I wrote a post recently on projections and why I don't like or use them when valuing a company. If you are a regular reader you know my disdain for using DCF as an acquisition valuation method, and projections are the heart of every DCF. Does that mean you shouldn't have or use financial projections? Not necessarily.
When I'm looking to buy a company, I like to see past budgets and variance reports. Show me the stuff put together by the line managers, sales managers and controllers; not the stuff constructed by your investment bankers. If you're selling your company today, all I need to see is the operating budget on a monthly basis for the rest of this year. I don't need to see a 30-sheet model detailing your financial future through 2011. I create my own projections for targets and usually assume revenue goes down and integration costs outweigh synergies for the first year or two.
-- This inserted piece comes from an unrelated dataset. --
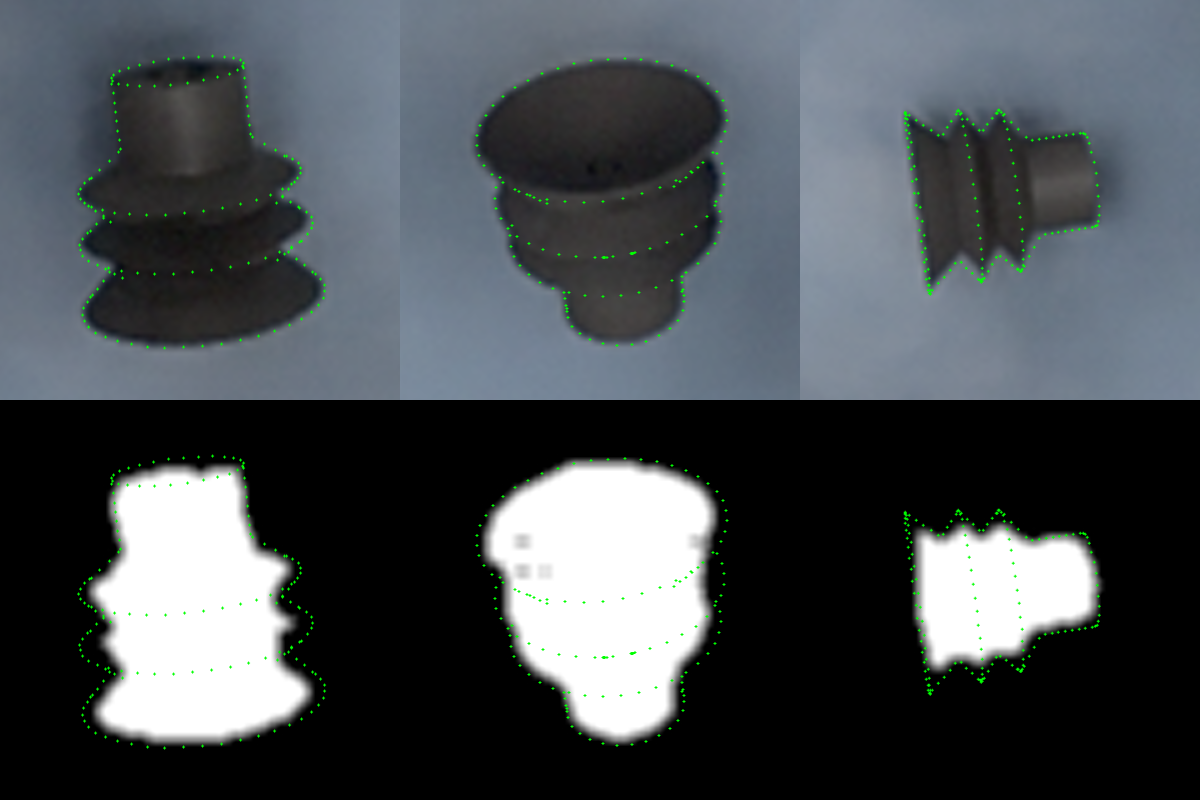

What I really find helpful is when companies document and memorialize their budgets and variance. Here's how - when you create your company's operating budget for next year, document the detailed input from the various managers who created it. Then you and your CFO should certify the budget with its assumptions by having it notarized. At the end of the first quarter in your budget cycle, using your variance report, write a MD&A. Instead of just comparing past results, also compare the most recent quarter's results to your budget for that quarter. Go into great detail as to why you hit or missed your numbers. Again, certify the variance report and MD&A by notarize it. Do this every quarter. Showing me several years of this kind of information is not only intelligence vs. data, but also gives me some insight into your managers' abilities.